The Cancer Newsletter has learned that Edwards, with Weinberger’s support, intends to press for a revision that will put NCI back on the same level as other NIH institutes. This would give Edwards veto power over every item in the cancer budget. Edwards has left little doubt that he would exercise that power, on some items at least, if he has the chance. 

The provision permitting NCI to bypass NIH and HEW in the budget making process was a compro­mise engineered by Rep. Paul Rogers, chairman of the House Health Subcommittee. The Senate had previ­ously passed a bill that would have taken NCI com­pletely out of NIH and made it virtually an indepen­dent agency responsible only to the President and Congress. Nixon supported that plan, later changing his mind when Rogers prevailed on Congress to go along with his less drastic measure. 

The National Cancer Advisory Board has recommended only minor changes in the act—minor except for new authorized expenditures. The act authorized $400 million in fiscal 1972, $500 million in 1973 and $600 million in 1974. (Actual appropriations were considerably less—$378 million the first year, $432 million the second and no more than $551 million the third.) 

NCAB’s recommendations would permit spending $750 million in fiscal 1975, $830 million in 1976 and $985 million in 1977. “We wanted to avoid the $1 billion barrier for psychological reasons,” said Sol Spieg­elman, NCAB member who headed the subcommittee that made up the recommendations.

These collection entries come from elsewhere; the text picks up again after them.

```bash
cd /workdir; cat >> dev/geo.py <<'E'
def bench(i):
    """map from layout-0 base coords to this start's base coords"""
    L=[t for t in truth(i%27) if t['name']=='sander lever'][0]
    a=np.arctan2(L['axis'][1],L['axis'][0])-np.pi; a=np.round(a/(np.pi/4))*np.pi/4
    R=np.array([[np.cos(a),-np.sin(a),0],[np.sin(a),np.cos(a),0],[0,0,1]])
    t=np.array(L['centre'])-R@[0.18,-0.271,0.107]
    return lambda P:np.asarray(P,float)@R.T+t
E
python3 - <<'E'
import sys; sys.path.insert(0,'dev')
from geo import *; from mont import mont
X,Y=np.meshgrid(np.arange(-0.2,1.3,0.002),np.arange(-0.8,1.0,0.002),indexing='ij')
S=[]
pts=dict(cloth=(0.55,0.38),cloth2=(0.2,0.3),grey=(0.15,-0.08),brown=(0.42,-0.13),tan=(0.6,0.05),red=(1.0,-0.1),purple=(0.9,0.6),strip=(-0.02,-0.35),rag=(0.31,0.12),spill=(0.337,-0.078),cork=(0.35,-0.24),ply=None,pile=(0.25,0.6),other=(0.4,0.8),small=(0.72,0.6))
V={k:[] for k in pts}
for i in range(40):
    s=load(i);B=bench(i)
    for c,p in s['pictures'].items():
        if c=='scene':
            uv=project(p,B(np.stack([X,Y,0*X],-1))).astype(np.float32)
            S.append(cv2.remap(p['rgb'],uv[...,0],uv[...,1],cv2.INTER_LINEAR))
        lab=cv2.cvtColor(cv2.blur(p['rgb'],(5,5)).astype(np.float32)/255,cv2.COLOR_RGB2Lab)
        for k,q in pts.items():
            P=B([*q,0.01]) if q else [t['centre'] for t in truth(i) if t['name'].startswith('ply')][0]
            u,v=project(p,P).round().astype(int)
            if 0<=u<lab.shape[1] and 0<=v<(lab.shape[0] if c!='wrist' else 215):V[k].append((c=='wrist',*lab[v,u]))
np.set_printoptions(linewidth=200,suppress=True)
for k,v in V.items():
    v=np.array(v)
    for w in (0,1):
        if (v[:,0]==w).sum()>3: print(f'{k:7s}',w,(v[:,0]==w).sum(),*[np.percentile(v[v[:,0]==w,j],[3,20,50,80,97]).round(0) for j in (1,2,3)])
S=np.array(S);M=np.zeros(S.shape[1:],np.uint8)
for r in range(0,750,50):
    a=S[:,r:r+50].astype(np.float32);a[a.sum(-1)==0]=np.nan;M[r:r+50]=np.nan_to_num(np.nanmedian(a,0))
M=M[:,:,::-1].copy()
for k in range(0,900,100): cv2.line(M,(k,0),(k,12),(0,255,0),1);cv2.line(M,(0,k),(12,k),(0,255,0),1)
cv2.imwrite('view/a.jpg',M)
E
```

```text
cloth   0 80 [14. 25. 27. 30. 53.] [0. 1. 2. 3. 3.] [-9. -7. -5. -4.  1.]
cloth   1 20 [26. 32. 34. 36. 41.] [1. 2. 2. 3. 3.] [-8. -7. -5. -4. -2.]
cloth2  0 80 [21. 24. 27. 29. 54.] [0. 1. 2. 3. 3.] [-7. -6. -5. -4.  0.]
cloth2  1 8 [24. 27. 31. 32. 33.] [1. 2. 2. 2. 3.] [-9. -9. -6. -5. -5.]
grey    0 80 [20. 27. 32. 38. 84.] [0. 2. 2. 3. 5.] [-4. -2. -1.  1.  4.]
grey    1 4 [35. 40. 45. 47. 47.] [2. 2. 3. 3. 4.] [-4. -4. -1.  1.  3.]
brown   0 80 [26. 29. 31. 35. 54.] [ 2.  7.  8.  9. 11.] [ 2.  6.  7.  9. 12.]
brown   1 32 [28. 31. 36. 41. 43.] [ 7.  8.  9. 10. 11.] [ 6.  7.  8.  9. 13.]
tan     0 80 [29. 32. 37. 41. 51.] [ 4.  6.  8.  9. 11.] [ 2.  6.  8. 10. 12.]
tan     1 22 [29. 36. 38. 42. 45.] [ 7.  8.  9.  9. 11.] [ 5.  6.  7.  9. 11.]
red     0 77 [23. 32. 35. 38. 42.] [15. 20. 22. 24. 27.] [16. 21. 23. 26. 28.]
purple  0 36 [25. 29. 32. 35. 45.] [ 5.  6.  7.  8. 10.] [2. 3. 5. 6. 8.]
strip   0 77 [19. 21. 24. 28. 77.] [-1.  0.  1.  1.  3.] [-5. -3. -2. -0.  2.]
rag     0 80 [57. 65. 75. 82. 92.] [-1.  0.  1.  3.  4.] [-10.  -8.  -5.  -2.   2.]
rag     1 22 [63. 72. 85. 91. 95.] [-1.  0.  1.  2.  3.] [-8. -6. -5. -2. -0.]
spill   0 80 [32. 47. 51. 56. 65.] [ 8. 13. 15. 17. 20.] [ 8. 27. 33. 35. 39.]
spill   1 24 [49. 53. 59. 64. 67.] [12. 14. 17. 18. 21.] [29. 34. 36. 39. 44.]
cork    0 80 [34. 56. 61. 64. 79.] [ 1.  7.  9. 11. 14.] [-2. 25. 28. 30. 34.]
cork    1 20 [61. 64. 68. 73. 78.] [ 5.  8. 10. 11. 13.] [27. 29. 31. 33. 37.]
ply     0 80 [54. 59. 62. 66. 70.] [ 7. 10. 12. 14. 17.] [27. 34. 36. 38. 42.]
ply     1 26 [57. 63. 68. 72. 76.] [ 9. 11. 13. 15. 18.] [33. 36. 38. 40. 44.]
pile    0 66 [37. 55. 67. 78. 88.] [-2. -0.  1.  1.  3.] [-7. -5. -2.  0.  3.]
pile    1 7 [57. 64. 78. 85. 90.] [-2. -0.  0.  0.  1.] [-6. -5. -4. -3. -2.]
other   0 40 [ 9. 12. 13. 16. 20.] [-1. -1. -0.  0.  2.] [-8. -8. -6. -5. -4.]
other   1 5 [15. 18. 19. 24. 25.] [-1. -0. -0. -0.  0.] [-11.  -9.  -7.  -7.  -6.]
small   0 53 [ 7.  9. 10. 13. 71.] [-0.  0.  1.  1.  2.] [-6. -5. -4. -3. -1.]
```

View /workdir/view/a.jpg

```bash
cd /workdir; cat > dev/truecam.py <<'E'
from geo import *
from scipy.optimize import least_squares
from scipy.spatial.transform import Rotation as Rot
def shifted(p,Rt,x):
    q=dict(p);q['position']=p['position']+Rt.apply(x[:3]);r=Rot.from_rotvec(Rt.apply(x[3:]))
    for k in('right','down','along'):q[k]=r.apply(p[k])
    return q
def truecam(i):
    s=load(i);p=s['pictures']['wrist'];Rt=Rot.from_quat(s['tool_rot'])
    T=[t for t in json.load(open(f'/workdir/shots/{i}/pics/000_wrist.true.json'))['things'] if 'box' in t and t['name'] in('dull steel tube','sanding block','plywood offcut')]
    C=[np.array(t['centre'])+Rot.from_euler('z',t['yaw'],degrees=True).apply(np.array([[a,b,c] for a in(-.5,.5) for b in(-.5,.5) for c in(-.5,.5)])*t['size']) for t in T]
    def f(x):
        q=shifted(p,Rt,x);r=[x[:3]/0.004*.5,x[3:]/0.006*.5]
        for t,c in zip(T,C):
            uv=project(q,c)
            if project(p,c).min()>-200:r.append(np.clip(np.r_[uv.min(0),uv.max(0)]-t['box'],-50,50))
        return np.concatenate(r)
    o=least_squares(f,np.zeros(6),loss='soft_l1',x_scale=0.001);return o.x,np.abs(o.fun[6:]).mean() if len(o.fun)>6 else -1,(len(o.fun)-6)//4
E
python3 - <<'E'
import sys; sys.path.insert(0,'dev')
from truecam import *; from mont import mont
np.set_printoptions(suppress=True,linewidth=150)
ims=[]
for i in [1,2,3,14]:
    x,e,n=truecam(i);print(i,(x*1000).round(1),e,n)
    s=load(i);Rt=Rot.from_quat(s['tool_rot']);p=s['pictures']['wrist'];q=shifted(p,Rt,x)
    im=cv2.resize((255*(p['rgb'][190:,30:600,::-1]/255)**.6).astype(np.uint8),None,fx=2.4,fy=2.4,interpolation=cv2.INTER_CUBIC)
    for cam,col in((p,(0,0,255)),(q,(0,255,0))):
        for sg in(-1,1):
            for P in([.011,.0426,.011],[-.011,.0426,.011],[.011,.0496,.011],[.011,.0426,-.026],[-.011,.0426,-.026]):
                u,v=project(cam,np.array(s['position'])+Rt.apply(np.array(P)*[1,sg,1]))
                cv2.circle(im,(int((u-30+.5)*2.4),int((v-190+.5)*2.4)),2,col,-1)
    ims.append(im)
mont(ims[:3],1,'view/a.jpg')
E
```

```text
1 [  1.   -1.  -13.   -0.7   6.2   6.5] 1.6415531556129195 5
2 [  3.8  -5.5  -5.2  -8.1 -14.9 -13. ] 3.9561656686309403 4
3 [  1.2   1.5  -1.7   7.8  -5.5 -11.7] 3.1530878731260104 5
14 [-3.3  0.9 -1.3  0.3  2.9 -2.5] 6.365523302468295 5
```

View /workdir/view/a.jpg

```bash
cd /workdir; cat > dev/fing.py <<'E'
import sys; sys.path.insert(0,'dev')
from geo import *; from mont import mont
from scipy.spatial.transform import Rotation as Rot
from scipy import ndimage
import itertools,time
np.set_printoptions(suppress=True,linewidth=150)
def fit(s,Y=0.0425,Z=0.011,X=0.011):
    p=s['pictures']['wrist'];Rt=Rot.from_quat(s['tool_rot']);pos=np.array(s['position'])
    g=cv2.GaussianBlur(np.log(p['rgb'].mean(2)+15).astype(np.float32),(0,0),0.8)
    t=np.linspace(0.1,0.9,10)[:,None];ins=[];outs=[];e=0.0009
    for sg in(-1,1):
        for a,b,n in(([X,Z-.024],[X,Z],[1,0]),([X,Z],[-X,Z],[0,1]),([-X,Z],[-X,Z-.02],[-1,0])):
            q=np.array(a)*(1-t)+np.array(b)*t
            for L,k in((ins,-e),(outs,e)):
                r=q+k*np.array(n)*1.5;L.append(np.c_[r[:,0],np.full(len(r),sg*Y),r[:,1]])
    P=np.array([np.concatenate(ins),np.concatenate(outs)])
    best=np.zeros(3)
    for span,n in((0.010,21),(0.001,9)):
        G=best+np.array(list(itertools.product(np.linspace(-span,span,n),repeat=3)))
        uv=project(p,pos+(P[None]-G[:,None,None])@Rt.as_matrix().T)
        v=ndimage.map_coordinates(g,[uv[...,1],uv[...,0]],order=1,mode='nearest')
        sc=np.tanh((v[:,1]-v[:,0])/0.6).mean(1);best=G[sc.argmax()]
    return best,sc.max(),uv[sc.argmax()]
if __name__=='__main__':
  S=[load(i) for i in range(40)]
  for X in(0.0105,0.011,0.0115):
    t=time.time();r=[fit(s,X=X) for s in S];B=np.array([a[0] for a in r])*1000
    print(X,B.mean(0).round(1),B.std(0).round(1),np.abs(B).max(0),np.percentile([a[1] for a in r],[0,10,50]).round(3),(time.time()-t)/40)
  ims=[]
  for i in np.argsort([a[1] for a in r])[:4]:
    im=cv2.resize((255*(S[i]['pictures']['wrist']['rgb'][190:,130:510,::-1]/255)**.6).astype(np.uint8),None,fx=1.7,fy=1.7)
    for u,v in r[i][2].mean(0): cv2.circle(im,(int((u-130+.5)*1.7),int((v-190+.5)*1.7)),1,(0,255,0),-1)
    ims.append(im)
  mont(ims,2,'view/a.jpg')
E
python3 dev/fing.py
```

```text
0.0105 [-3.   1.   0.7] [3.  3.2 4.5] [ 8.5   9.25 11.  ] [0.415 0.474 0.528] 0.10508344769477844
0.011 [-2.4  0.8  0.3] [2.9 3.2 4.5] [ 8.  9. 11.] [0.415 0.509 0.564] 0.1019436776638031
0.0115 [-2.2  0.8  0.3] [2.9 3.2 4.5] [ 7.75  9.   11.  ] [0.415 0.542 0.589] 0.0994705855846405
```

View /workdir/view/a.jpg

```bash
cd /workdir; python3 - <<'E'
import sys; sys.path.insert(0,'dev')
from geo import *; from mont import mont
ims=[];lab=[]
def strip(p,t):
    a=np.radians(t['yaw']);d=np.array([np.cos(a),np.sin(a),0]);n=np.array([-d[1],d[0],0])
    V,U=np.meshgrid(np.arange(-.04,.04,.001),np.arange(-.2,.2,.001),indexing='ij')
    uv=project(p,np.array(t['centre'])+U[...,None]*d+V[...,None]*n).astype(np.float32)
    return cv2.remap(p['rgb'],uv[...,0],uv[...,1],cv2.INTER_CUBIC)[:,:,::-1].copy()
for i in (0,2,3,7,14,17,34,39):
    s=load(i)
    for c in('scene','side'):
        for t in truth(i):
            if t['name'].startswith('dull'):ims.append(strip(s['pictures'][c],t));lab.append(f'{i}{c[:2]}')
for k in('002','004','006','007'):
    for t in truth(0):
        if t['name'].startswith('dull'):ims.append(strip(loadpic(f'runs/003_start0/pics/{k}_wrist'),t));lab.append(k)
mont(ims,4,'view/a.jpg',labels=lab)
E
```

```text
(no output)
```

Spiegelman is director of Columbia’s Institute of Cancer Research. 

Other proposed changes included increasing auth­orization for cancer control programs ($40 million authorized in 1974 to $50 million in fiscal 1975, $65 million in 1976 and $85 million in 1977). Another would remove the limit of 15 placed on the number of new research and demonstration centers, permit­ting the director to approve more than 15 if he sees fit . 

Rep. Jack Brinkley (D.-Ga.) has introduced a bill (H.R. 10746) that would go much farther than the original Senate measure. It would: establish an inde­pendent agency, the “National Cancer Research Ad­ministration”; impose a “cancer eradication tax sur­charge” on individual and corporate income for five years; devote income derived therefrom, an estimated total of $15 billion to cancer research. 

This bill has practically no chance, probably will not even be called up for consideration by Rogers’ subcommittee.